While the studio may have scored some quality actors, Richard Burton is drunk for the entire film, Max von Sydow begrudgingly returned to shoot some flashback sequences, and James Earle Jones is just ridiculous as the adult Kokumo. He has to wear a locust costume at one point and in a vision sequence, he is dressed as a shaman-like figure and makes a whole tomato materialize in his mouth. And then he spits the whole thing at Richard Burton, of course in slow motion. 

Then there’s Louise Fletcher, fresh from winning as Oscar for One Flew Over the Cuckoo’s Nest, who appears here as a doctor. In Cuckoo’s Nest she was Nurse Ratchett, probably the least trustworthy fictional medical figure of all time (next to Dr. Giggles, of course). For some reason John Boorman was chosen to direct. He may have directed Deliverance and Excalibur, but before The Exorcist II, he made Zardoz. What did the studio really think they were going to get? Boorman’s regular collaborator Rospo Pallenberg helped him do several script re-writes (and also some direction), which allegedly just made the script messier and messier, as re-writes continued throughout shooting. 

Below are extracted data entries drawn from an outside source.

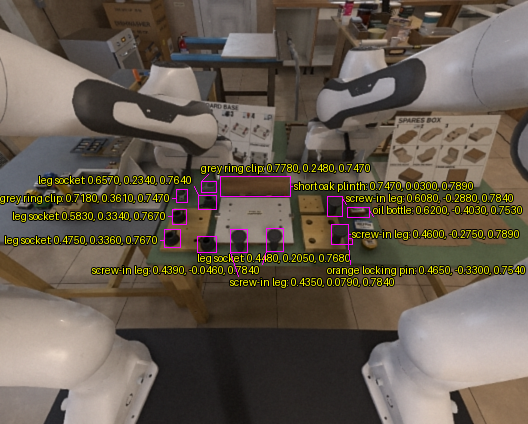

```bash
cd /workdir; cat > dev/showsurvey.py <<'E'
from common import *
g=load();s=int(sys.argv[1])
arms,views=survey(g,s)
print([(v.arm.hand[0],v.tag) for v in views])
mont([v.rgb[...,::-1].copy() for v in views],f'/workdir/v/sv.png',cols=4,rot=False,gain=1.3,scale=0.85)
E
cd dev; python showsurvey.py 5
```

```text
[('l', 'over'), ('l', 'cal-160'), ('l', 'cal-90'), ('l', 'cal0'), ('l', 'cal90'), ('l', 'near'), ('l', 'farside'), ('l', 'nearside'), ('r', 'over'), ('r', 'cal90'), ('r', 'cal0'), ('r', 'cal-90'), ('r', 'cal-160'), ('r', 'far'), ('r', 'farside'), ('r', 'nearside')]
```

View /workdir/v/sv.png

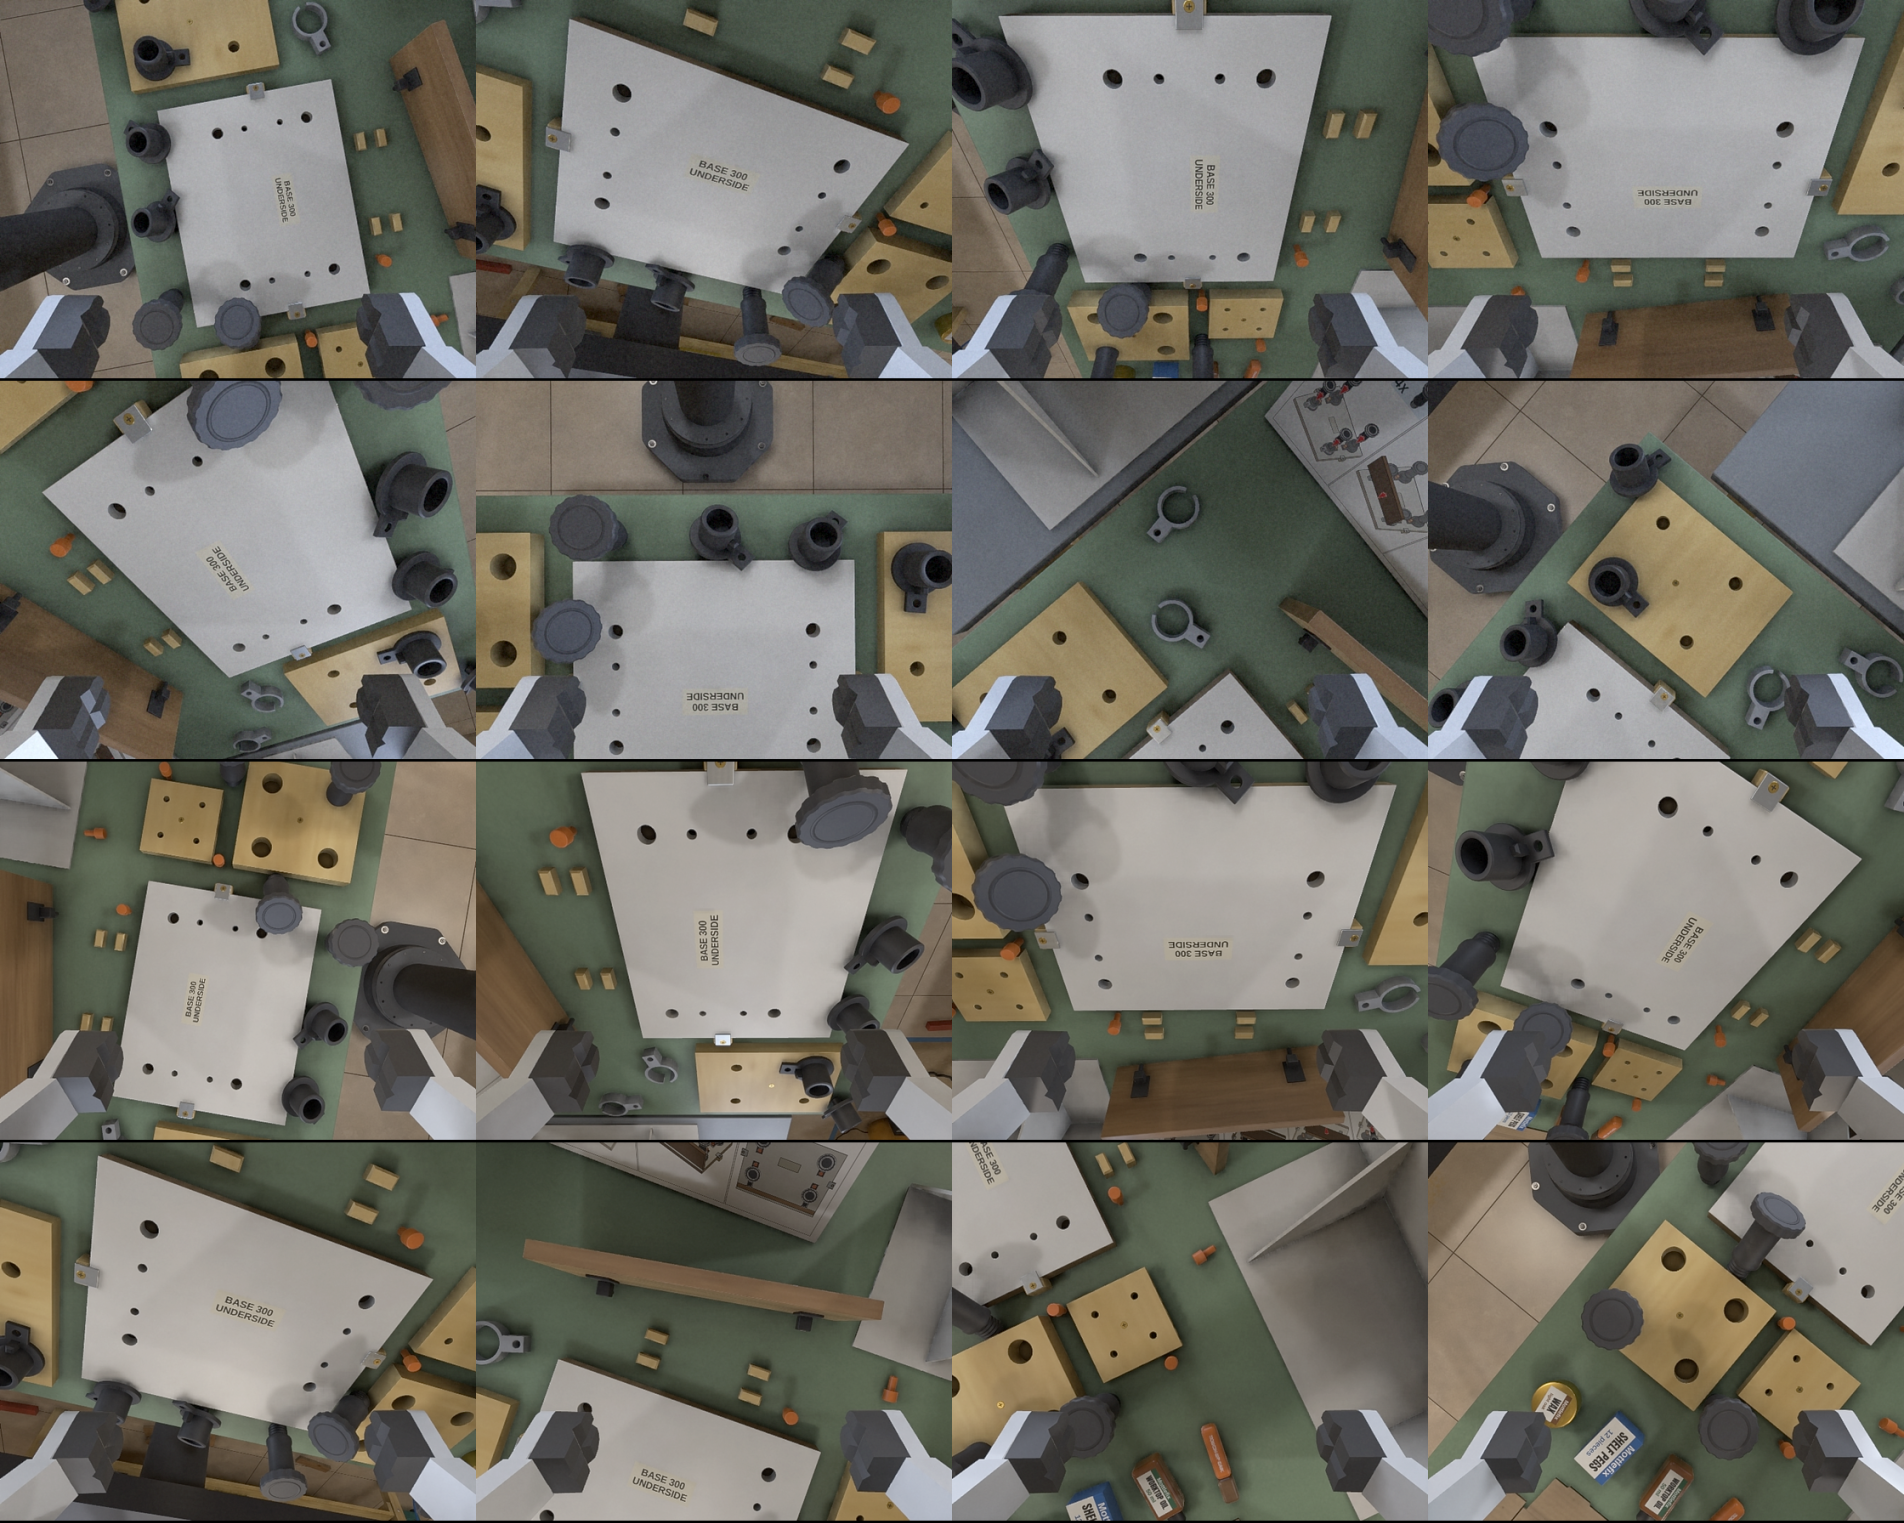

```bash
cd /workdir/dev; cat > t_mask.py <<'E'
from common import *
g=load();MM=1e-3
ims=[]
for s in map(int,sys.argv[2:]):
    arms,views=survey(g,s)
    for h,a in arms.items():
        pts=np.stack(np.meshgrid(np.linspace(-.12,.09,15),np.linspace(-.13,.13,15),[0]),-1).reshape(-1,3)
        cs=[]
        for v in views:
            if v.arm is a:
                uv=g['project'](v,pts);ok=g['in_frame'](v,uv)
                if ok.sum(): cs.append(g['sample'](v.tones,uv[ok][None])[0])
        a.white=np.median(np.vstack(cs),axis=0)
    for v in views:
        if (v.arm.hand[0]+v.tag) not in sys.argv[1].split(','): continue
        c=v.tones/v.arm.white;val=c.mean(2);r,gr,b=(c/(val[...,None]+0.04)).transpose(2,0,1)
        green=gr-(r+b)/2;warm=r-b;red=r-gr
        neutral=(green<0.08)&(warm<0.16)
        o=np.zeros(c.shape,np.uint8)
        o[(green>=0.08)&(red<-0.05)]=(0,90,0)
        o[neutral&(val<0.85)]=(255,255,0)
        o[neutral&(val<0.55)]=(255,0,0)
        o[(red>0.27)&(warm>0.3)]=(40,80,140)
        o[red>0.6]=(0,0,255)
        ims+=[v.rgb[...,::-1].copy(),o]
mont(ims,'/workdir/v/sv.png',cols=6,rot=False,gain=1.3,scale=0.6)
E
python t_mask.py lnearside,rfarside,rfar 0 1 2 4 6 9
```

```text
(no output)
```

As with The Exorcist, the production was plagued with issues that allowed the idea of a cursed production to continue. The director and two stars suffered illness, the film stock was damaged, locusts died, etc. Probably my favorite story about The Exorcist II involves the opening night screening in New York, when audience members allegedly chased studio executives down a city street, they hated the film so much.  

The wonderful score from Ennio Morricone is probably the best thing about this film and goes a long way towards making some very silly scenes at least seem kind of mystical. For much of the movie, Boorman obviously tried to go for a dreamy, hallucinogenic feel, which he actually accomplishes in one or two scenes. There are some interesting moments, namely the swarms of locusts over D.C. and multiple cases of self-immolation that are CGI free and look pretty realistic. Blair refused to wear the possessed make up a second time and the least convincing double imaginable plays her Pazuzu-filled doppelgänger. The whole thing is unavoidably silly. A house collapses in the conclusion, Richard Burton makes out with possessed Regan, and did I mention that Regan suffers some kind of psychic attack while TAP DANCING? I couldn’t make this up if I tried.

I’m reviewing The Exorcist Complete Anthology collection, which includes both the original version of The Exorcist and the director’s cut, The Exorcist II, The Exorcist III, and the two prequels, Exorcist: The Beginning and Dominion: Prequel to the Exorcist. There are also numerous special features. I almost have to recommend The Exorcist II, which falls into that “so unbelievably bad you have to see it to believe it” category. James Earle Jones spits a tomato at Richard Burton. Enough said.